Auditory Implant Research at the House Ear Institute (A montage in 2013 by Sandy Oba).

Top Row (l–r): Deniz Baskent, Xin Luo, Qian-Jie Fu, Steve Otto, Lendra Friesen, Fan-Gang Zeng, Monita Chatterjee, Mark Robert

Bottom Row (l–r): Joe Crew, Justin Aronoff, Xiaosong Wang, John (Bear) Galvin, Bob Shannon, David Landsberger, Arthi Srinivasan, Monica Padilla, Sandy Oba

Highlights.

  • Auditory implant research at the House Ear Institute is reviewed.

  • Cochlear and auditory brainstem research from 1989–2013.

  • Implant research on psychophysics, speech recognition, and training.

Acknowledgments

Much of this work could not have been accomplished without the generous funding of the NIDCD. Most of the work described was funded by R01 grants to the principal researchers mentioned, and some by R03 grants to junior members and F31 and F32 grants to students and postdocs. The CIAP meetings have been funded by an R13 conference grant from NIDCD. We thank the NIH for their enabling support of this research. The early ABI clinical project was partly funded by Cochlear Corp. and the development of the PABI was partly funded by an orphan device grant from the FDA. Some research projects were funded by small research grants from MedEl and Advanced Bionics.

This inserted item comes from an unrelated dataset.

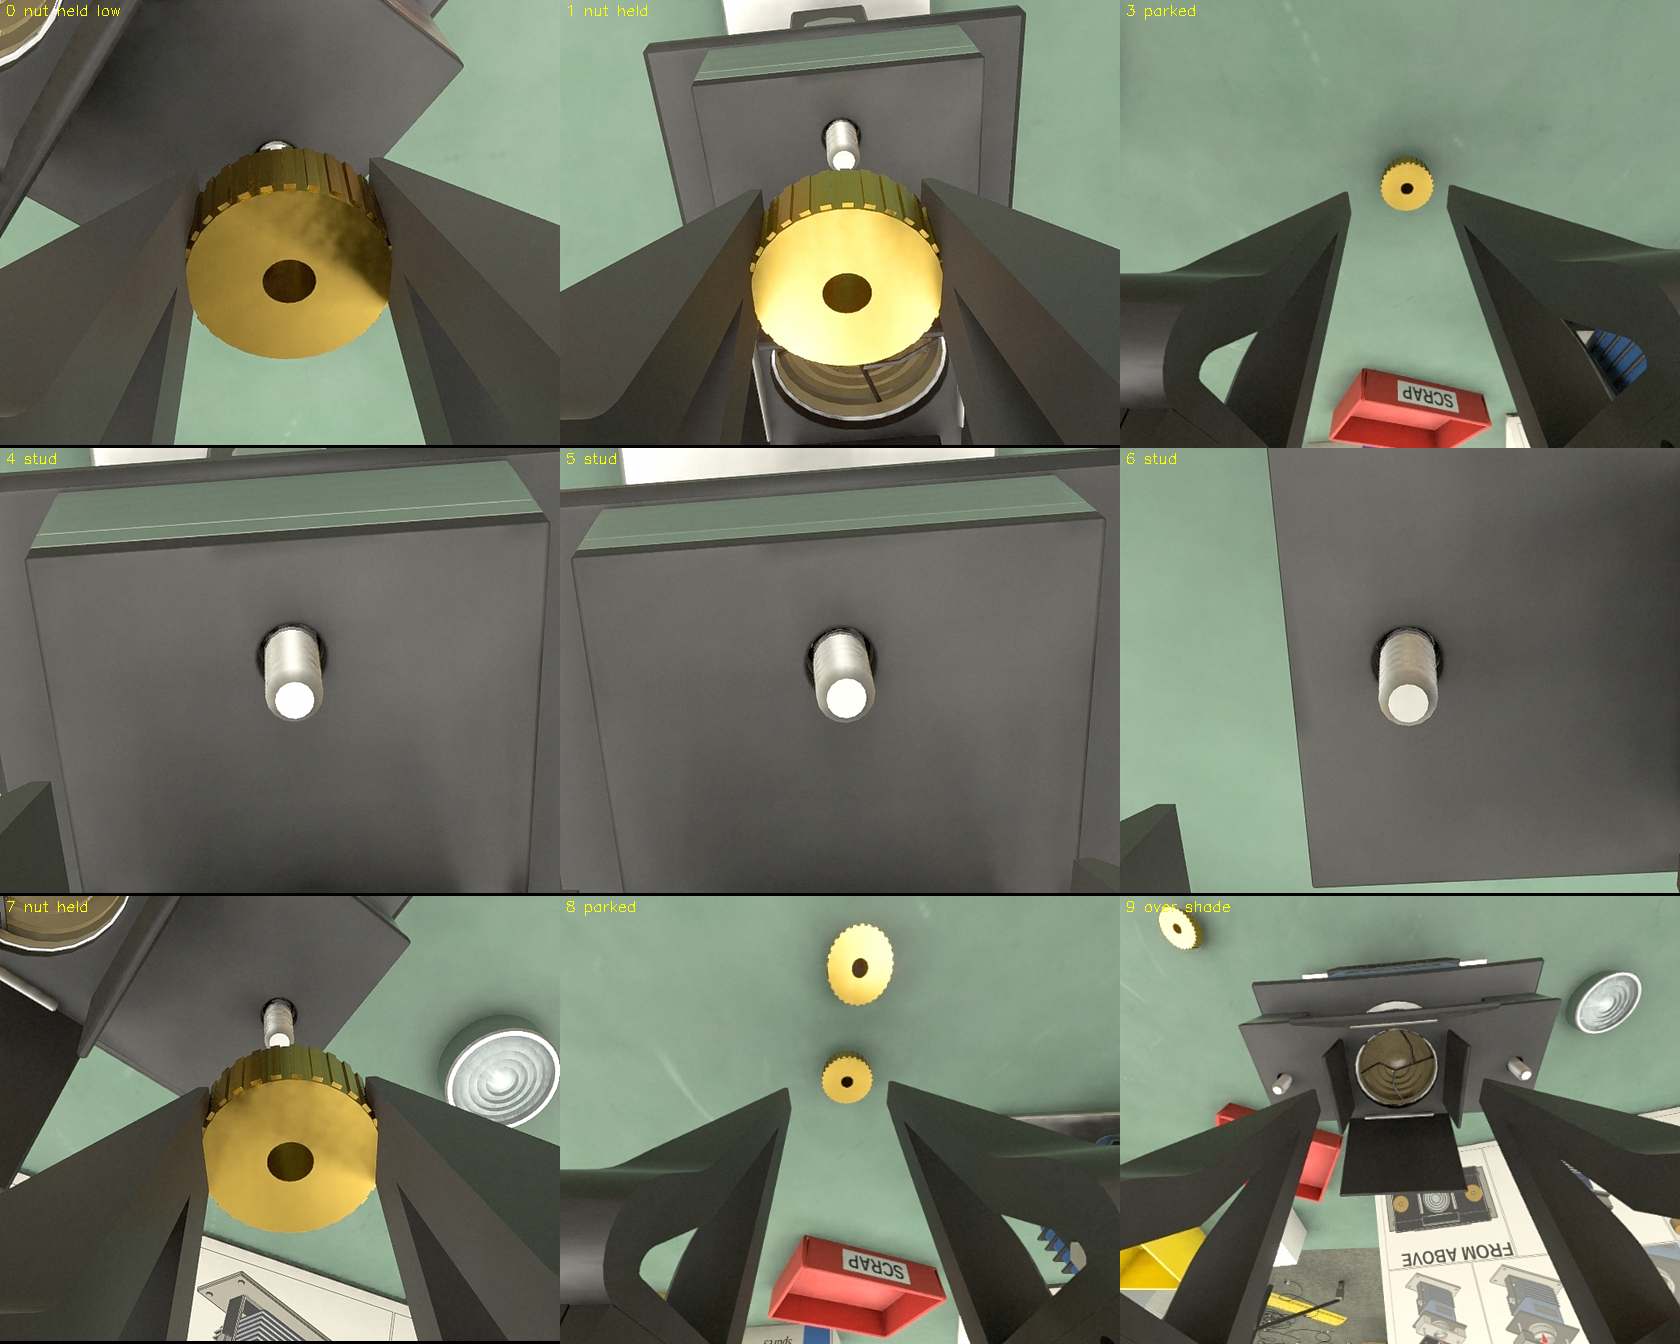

The most sincere thanks go to the incredible patients who volunteer for the long hours of research to make this work possible. Over more than 30 years of research I have observed that many of the first patients volunteering for a new experimental procedure or device do fully understand and appreciate the nature of medical research. They realize that, although there is personal risk, someone must be the pioneer for future patients to benefit. These pioneers are some of the most admirable and inspiring people I have ever known. We could not have accomplished the work reported here without these committed pioneering heroes.